Si lawan bicara hanya berdehem, tak berniat menjawab.
"Dia anakmu Kak, apa kau gila membiarkan anakmu tidak terurus?"
"Kalau begitu kau saja yang urus!" jawab pria itu pada akhirnya. Lalu bangkit dari kursi kebesanya. Melepas jas praktek Apotekernya dan menggantungnya pada gantungan jas di sudut ruangan. Menyambar asal jaket kulit berwarna hitam miliknya, kemudian melangkahkan kakinya berlalu meninggalkan Anggi yang terpaku sambil membuka mulutnya lebar-lebar.
Selang lima detik, barulah disusul suara menggelegar Anggi yang mampu memekakkan telinga siapapun yang mendengar.
"Terkutuklah kau Lean Ricardo gila, semoga Zean tidak menurun watak bejatmu itu," katanya berapi-api.
Lean tidak peduli, kakinya tetap melangkah pasti. Menoleh pun tidak, ia hanya ingin mendinginkan otaknya yang penuh dengan banyak hal.
Tentang nasib putranya.
Tentang nasib hidupnya sendiri.
Tentang kegelisahan hatinya.
Tentang mimpi yang setiap malam menghantui tidurnya.
Tentang perkataan mendiang istrinya.
Tentang semua pertanyaan-pertanyaan dalam otaknya.
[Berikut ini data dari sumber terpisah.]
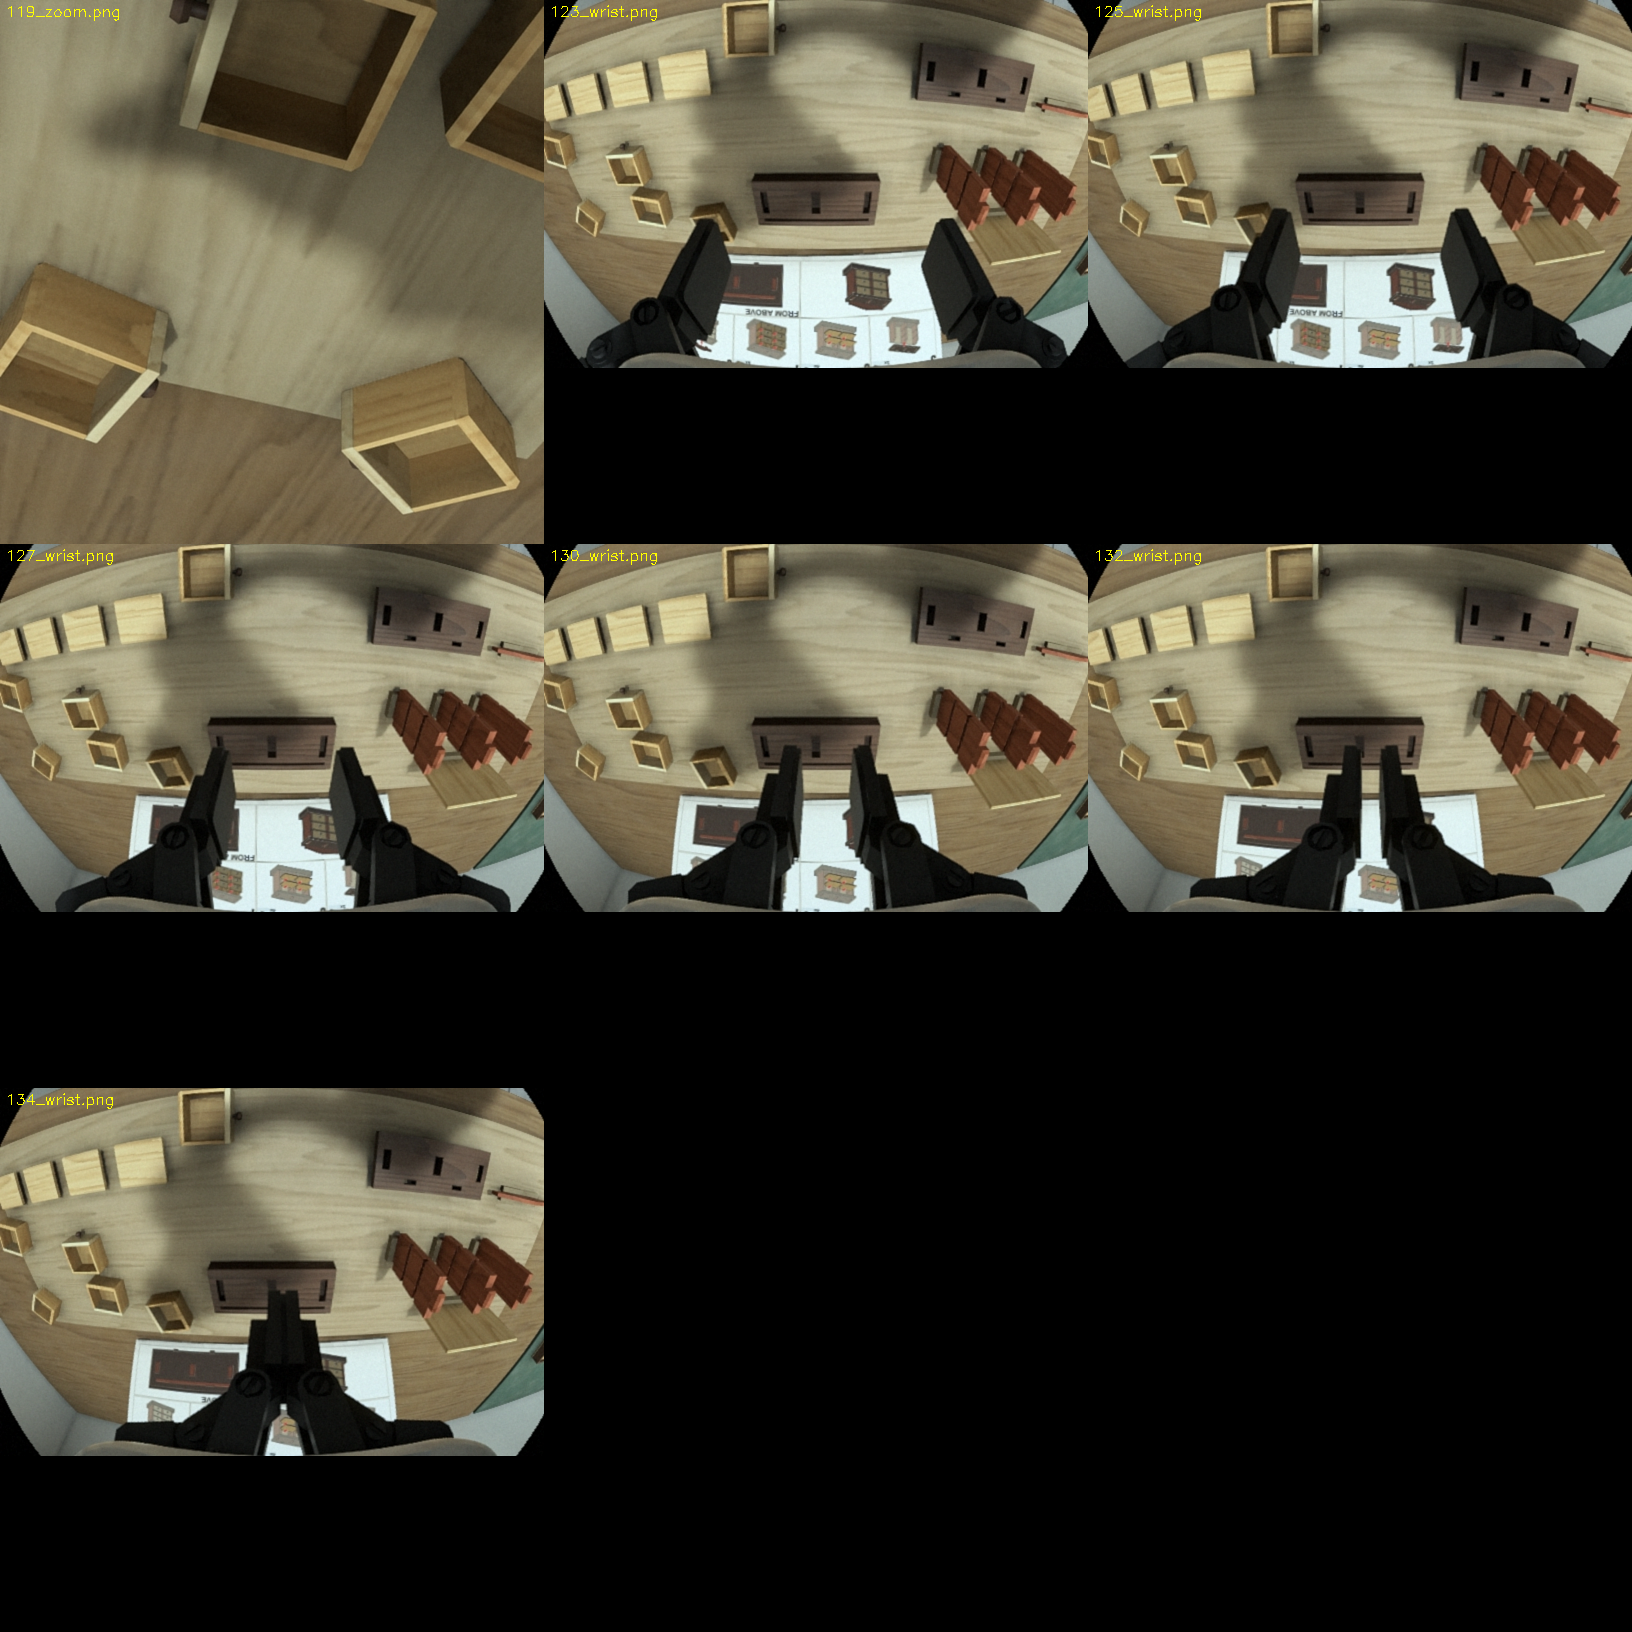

Semua menumpuk menjadi satu, bagai rintik hujan di pagi ini yang semakin lama semakin membasahi tubuhnya.
*****
Dua puluh menit, Lean hanya berjalan tak tentu arah. Mengikuti kemana kaki jenjangnya ingin melangkah.
Kedatangan Anggi pagi ini bukan tanpa alasan yang jelas. Sepupunya itu wanita muda super sibuk. Dia datang berkunjung untuk mengabarkan jika pengasuh Zean mengajukan pengunduran diri karena kesehatan ibunya yang menurun, wanita paruh baya itu ingin pulang kampung untuk merawat ibunya sendiri.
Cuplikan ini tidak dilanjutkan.